Hello my name is Jane. First of all I must say that I love my 3 adult children very much. However, to be quite honest I am exhausted, sad, angry, confused, worried and hurt, and I have been dealing with their issues for many years. My kids have been into drugs (using and selling), have all had kids young and out of wedlock, been arrested, lied, stolen, and they have a serious sense of entitlement for some reason. I am raising one grandchild, and have all her life. She's 11. Her mother, my daughter,  is bipolar and  severe,  she is on disability. I have tried to help her , teach her to parent, I  helped financially (for 3 grandchildrens sake), my husband  got her husband jobs with benefits , he lost them due to drugs . Now they are divorced, she ended up in rehab for using needle drugs,  met a man there, and moved in with him a month later. She yanks my grandsons constantly. One grandson was in 6 schoosl last year, different towns, men etc. He has been with me for a few months because  daughter said he was not happy or treated fairly at her boyfriends house. BUT...she has been drawing welfare and food stamps on him. Family services found out and  going to cut her benefits, so she's jerking my grandson back to her boyfriends home because they need the welfare benefits! He is crushed, he is 7 years old. This will make the third school this year, is only just the end of the first quarter. My other child, a son is angry at us because he and his wife feel like we "DON'T DO ENOUGH FOR THEM" He has a good job, his wife chooses not to work, her parents only have a few grandkids and they help them a lot, but they expect MORE! They spend money for $500 football tickets, Wii and games, huge cell phone bills, and they eat out DAILY. Their daughter (one of my grandaughters) is 11, and is on facebook and her photos are sexually provocative, she puts her phone number on there, and adult men talk to her there, but my son defends it. I can't take any more, and there has been so much more. HELP!

1Glitterati

I think it's horrible that your daughter is doing that.  That poor child.   I wish women and men who are single (for whatever reason) would think before they bring other people into their children's lives.  I detest people who are more about getting their own groove on and have their self worth tied up in "having a man" or a flavor of the month to parade around.  It's wrong.  I wish there was something I could tell you that would help.  Is there any way that your daughter will let you talk to the school to check in and see how he's doing at his new school?  (She'd have to write a note and put it in his file that they are allowed to talk to you.)  You can also call the guidance counselor at his new school any time and tell him/her your concerns.   They can't tell you anything (without permission from mom), but they can LISTEN to whatever it is you say.  Be careful though....the guidance counselor doesn't owe you confidentiality...so she may tell mom you called and what you said.

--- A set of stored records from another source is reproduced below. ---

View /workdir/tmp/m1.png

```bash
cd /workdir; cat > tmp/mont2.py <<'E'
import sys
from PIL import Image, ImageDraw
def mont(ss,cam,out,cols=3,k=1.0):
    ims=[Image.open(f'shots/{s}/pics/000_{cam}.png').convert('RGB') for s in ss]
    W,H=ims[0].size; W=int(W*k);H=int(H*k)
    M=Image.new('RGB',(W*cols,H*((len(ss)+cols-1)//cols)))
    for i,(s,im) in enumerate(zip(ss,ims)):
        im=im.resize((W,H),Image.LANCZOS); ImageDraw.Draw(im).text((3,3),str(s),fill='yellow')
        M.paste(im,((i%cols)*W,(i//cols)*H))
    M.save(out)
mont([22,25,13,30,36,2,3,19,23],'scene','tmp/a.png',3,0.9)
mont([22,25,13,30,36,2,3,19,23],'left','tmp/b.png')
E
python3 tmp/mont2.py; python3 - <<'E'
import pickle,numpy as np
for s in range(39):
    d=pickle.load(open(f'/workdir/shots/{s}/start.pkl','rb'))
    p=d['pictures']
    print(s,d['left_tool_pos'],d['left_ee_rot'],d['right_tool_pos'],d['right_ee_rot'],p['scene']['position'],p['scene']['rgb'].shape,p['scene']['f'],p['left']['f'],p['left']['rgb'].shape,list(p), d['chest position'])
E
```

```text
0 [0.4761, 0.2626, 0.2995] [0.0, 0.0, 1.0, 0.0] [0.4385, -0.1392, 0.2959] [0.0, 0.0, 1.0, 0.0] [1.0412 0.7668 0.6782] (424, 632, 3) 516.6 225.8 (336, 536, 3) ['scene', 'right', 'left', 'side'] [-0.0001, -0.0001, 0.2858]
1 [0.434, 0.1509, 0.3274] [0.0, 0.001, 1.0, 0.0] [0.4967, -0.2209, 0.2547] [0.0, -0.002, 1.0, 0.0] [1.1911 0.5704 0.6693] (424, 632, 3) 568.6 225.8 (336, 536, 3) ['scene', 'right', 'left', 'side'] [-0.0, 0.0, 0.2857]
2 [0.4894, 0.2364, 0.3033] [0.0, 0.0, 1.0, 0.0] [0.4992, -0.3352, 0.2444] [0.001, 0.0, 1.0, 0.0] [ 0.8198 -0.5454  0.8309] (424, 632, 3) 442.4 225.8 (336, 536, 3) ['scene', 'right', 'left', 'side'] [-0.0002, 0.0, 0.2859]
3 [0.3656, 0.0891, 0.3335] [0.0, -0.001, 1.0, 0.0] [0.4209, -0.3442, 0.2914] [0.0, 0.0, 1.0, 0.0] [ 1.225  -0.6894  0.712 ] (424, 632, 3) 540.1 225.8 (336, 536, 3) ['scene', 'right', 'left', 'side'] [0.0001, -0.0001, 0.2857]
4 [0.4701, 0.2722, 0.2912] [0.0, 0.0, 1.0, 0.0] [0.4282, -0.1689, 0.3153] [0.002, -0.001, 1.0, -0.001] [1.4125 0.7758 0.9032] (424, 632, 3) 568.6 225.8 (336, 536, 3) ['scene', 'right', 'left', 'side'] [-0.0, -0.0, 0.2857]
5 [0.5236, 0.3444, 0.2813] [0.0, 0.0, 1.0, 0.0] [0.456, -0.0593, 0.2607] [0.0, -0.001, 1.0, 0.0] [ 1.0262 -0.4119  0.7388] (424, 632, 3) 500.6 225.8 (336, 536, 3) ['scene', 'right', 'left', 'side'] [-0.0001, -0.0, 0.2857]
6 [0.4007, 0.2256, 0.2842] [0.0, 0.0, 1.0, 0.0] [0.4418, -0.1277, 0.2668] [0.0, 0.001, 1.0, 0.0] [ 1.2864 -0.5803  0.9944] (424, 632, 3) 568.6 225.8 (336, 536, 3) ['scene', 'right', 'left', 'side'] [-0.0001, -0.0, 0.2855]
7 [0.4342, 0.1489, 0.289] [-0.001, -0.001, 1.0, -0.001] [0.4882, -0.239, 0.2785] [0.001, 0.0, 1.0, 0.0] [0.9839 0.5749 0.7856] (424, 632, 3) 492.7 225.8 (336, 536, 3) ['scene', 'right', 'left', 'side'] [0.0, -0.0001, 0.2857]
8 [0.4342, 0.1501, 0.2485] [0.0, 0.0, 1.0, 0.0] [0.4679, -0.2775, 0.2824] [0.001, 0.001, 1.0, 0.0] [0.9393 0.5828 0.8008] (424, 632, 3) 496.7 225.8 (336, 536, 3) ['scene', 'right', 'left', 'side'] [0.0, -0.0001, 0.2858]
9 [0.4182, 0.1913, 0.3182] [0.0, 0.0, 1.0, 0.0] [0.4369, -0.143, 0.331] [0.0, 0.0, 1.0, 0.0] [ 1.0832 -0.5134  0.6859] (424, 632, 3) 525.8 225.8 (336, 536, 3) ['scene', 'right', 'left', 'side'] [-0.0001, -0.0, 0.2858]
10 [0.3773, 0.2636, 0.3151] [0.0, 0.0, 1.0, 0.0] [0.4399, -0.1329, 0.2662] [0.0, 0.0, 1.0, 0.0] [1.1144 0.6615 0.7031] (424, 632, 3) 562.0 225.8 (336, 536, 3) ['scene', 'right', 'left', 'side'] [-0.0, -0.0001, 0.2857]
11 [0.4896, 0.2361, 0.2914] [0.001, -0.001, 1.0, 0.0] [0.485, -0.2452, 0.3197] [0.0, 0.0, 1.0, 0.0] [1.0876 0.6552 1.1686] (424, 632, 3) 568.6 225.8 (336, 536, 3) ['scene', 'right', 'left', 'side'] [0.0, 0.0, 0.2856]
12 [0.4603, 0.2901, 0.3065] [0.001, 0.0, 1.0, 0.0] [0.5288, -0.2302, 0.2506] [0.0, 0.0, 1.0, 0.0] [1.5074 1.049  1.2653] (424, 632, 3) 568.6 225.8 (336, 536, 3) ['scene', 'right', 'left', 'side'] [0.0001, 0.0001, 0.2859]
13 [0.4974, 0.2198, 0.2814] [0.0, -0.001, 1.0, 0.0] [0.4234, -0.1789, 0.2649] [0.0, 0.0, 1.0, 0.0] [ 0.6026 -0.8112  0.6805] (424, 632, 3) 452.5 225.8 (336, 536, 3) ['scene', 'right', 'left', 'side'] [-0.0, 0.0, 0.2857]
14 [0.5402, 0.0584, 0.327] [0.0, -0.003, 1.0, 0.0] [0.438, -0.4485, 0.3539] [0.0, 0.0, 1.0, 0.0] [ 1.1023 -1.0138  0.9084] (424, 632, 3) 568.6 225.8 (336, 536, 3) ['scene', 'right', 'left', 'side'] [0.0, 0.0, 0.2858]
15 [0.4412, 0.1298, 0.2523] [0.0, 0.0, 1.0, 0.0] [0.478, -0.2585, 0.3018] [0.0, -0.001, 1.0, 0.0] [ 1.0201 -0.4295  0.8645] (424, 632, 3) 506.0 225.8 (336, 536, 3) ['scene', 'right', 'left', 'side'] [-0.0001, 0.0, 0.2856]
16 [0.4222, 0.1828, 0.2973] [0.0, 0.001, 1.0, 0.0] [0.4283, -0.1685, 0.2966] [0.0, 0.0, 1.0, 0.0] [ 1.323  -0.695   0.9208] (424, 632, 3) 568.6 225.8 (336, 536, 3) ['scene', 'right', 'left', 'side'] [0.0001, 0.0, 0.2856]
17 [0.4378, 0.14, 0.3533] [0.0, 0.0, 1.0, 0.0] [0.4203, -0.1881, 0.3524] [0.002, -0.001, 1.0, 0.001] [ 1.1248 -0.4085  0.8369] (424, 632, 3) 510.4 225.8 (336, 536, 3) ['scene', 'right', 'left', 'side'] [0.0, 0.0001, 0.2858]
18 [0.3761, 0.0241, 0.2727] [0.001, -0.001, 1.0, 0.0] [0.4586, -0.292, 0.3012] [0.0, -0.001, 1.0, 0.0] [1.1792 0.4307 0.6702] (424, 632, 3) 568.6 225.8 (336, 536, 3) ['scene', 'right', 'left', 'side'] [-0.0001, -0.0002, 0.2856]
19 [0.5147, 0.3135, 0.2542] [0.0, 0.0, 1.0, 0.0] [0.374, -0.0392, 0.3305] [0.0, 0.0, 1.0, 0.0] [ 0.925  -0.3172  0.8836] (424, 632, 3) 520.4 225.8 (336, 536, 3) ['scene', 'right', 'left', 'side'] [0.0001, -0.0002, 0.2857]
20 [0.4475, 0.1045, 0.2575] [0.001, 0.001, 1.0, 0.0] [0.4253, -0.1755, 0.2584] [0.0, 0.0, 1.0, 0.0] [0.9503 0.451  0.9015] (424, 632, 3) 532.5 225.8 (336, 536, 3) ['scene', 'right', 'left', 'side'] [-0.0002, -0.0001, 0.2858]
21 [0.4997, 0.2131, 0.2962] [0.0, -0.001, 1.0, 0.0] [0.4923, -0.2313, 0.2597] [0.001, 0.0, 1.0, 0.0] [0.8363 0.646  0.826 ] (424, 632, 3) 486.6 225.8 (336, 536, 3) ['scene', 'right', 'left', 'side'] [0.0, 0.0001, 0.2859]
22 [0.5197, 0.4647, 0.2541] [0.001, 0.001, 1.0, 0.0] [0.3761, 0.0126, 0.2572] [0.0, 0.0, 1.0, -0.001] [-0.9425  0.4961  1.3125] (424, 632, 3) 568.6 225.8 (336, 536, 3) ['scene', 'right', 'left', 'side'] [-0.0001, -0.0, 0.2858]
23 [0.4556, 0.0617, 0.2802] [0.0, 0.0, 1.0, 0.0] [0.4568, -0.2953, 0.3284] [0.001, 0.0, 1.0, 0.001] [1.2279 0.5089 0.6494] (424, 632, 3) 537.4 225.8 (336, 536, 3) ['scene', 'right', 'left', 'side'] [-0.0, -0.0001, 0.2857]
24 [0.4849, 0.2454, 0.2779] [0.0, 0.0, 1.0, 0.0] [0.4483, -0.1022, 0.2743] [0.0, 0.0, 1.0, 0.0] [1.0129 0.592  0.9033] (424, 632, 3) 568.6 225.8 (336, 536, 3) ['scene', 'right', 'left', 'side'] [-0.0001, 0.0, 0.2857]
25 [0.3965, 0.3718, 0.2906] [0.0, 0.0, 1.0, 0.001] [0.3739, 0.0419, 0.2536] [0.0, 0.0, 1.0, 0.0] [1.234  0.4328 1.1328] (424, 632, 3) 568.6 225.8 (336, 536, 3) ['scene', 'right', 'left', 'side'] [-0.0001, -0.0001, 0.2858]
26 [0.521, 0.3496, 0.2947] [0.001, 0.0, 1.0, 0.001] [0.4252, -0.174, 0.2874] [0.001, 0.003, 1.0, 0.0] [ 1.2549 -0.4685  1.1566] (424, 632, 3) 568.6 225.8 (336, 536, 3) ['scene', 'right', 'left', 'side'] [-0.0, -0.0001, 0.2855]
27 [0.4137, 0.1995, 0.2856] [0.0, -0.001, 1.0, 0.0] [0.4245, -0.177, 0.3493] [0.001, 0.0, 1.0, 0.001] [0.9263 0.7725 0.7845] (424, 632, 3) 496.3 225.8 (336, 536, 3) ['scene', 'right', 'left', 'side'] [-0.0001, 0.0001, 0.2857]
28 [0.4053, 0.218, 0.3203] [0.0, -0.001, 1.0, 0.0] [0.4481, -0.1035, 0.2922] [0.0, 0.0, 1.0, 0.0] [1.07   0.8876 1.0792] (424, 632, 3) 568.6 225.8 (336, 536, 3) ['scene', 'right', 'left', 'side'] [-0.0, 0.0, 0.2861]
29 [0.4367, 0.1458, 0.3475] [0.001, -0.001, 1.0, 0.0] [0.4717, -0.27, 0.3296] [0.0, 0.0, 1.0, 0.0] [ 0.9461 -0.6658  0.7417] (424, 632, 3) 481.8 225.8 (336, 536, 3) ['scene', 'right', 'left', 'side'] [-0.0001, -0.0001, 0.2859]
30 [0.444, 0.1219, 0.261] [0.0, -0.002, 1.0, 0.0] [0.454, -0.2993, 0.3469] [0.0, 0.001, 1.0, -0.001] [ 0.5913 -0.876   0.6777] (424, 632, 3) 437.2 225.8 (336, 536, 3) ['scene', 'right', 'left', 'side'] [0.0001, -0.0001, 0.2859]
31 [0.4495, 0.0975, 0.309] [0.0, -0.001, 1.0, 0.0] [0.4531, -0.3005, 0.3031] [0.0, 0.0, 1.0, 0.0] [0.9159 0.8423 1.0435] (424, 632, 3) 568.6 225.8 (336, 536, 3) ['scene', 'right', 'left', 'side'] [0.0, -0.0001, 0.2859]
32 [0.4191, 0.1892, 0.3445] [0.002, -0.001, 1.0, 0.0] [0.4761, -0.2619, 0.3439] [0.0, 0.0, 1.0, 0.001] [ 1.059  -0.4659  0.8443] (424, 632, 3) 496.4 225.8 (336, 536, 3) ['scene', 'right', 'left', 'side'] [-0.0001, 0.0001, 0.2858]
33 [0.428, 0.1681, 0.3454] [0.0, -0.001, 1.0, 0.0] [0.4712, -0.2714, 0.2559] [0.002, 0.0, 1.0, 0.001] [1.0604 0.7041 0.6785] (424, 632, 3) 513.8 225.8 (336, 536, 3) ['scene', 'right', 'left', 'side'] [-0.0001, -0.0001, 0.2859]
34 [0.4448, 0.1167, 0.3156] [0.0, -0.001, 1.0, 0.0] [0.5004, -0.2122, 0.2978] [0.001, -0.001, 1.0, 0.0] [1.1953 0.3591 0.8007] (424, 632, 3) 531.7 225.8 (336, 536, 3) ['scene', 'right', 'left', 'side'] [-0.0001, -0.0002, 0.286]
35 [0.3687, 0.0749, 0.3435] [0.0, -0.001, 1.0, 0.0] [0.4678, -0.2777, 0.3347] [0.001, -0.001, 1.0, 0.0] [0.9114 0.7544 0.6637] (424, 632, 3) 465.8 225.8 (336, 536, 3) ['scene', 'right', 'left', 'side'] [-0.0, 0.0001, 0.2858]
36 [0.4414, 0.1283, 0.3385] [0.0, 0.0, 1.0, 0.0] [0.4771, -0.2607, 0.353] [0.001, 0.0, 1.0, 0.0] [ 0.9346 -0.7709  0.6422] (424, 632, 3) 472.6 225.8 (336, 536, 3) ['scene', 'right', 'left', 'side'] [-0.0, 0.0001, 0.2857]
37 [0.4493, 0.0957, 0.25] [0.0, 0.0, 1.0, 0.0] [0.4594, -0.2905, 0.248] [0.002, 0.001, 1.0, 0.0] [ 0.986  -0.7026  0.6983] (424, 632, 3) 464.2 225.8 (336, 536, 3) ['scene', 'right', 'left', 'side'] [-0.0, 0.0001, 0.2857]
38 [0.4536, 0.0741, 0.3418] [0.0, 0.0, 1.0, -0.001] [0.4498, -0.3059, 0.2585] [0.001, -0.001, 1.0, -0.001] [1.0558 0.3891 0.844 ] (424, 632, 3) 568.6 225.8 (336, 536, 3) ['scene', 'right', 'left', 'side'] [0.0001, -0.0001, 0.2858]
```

As to your son...flat out he's jealous of the things you've done for your daughter.  He even told you so.  I don't know what you can do to fix that.  I'll even admit sometimes to having some of that feeling myself when it comes to my bro.  My parents have handed him money hand over fist for years and paid his bills and even paid for his bankruptcy.  He still lives in a property they have rent free and they pay his med insurance, "his" car is in their name and the payment comes out of their account, and they pay the inusurance on it.  Now...I would NEVER trade my life for my bro's.  HIs life sucks.  Most of it is of his own making...but nonetheless, his life stinks even with financial help from my parents.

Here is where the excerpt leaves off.